C’est dans Le Prince qu’il a écrit « la fin justifie les moyens » et qui lui vaut le qualificatif de ”machiavélique”. Mais pour lui, cela signifie que le Prince se doit de conserver le pouvoir pour assurer l’ordre dans l’intérêt de tous. Et pour cela, en effet, tout est possible, même des moyens discutables d’un point de vue moral. Mais c’est parce qu’il distingue morale et politique, ainsi que vie privée et action politique, « aux lois universelles de la morale le prince est tenu dans sa privée, comme le humble de ses sujets.», et cela parce que si un Prince veut se comporter moralement dans sa manière de gouverner, il ne pourra conserver son pouvoir, les hommes étant méchants. Le Prince doit dès lors être craint par le peuple plutôt qu’aimé (sans être haï), il peut en cela user de la force, de la ruse, et de la virtù. « Si un prince veut conserver son trône il doit apprendre à savoir être méchant et recourir à cet art ou non selon les circonstances. »

  Hobbes (1588/1679) ” A l’état de nature l’homme est un loup pour l’homme, à l’état social l’homme est un dieu pour l’homme”

 A l’état de nature ( c’est-à-dire avant la création de l’Etat civil), c’est la “guerre de tous contre tous”, tous les hommes étant égaux et animés de la même passion de la liberté au sens d’indépendance et de pouvoir. D’où l’idée que “l’homme est un loup pour l’homme” à l’état de nature, formule que Hobbes reprend à Plaute. En raison de cette agression permanente l’homme ne peut pas vivre en société sauf s’il renonce à ses droits naturels. Il faut créer une instance supérieure à qui les hommes donnent tous leurs pouvoirs, se soumettent entièrement en échange de leur sécurité. Dès lors,  “à  l’état social, l’homme est un dieu pour l’homme”, l’homme étant ici le souverain au pouvoir absolu proposé et décrit dans son livre Le léviathan. Cette représentation suffit à expliquer l’absolutisme que Hobbes soutenait, lui, qui vivait dans une Angleterre déchirée par des guerres civiles faute d’un pouvoir suffisant. Le corps du souverain est constitué des hommes qui lui obéissent.
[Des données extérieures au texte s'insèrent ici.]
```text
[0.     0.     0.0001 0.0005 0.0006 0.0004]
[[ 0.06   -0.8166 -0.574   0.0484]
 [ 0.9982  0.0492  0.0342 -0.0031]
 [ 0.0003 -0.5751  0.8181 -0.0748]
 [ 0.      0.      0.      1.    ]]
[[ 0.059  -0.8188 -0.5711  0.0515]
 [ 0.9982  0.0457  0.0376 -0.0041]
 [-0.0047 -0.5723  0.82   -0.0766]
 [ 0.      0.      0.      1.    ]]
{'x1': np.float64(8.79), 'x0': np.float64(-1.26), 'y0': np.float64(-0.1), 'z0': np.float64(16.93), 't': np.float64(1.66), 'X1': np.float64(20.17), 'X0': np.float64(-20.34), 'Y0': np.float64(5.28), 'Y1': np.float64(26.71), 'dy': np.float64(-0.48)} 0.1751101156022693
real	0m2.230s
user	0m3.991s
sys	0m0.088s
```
Au XVIIIème siècle, Rousseau verra le pacte social proposé par Hobbes comme un absurde et illégitime contrat d’esclavage, les hommes ne pouvant aliéner leur liberté pour leur sécurité.

 Descartes (1596/1650)

La méthode est la condition même de toute recherche de la vérité, elle débute par le doute et s’accomplit par des règles précises pour bien penser, exposées dans le Discours de la méthode ( règle de l’évidence, « Le premier était de ne recevoir jamais aucune chose pour vraie que je ne la connusse évidemment être telle ; c’est-à-dire, d’éviter soigneusement la précipitation et la prévention, et de ne comprendre rien de plus en mes jugements que ce qui se présenterait si clairement et si distinctement à mon esprit, que je n’eusse aucune occasion de le mettre en doute»; règle de l’analyse, « Le second, de diviser chacune des difficultés que j’examinerais, en autant de parcelles qu’il se pourrait, et qu’il serait requis pour les mieux résoudre»; règle de la synthèse, « Le troisième, de conduire par ordre mes pensées, en commençant par les objets les plus simples et les plus aisés à connaître, pour monter peu à peu comme par degrés jusques à la connaissance des plus composés, et supposant même de l’ordre entre ceux qui ne se précèdent point naturellement les uns les autres» et enfin règle du dénombrement, « Et le dernier, de faire partout des dénombrements si entiers et des revues si générales, que je fusse assuré de ne rien omettre. » La première certitude et celle qui peut servir de modèle à toutes les autres, c’est le fameux  « Cogito ergo sum » qui signifie que je ne peux pas penser sans savoir en même temps conscience  que je pense, ce qui fait que l’on peut définir l’homme comme “une substance pensante”, comme  un être doué de conscience réfléchie et de soi, mais qui ne permet pas pour autant de le définir en tant qu’individu distinc des autres. Descartes est aussi ce lui qui a dit :

– que grâce aux applications techniques des découvertes scientifiques, l’homme va devenir  « comme maître et possesseur de la nature», d’autant que Descartes désenchante la nature en  ramenant à la matière, substance étendue et les êtres vivants à de simples machines, théorie des animaux machines qui réduit l’animal à une montre. Répresentation mécaniste du vivant qui sera vivement critiqué par Kant qui rappelle que le vivant est animé d’une “force formatrice” qui fait qu’il ne se réduit pas à un assemblge de pièces, mais est capable de s’autoréparer, de s’autoorganiser, de s’adapter et de se reproduire.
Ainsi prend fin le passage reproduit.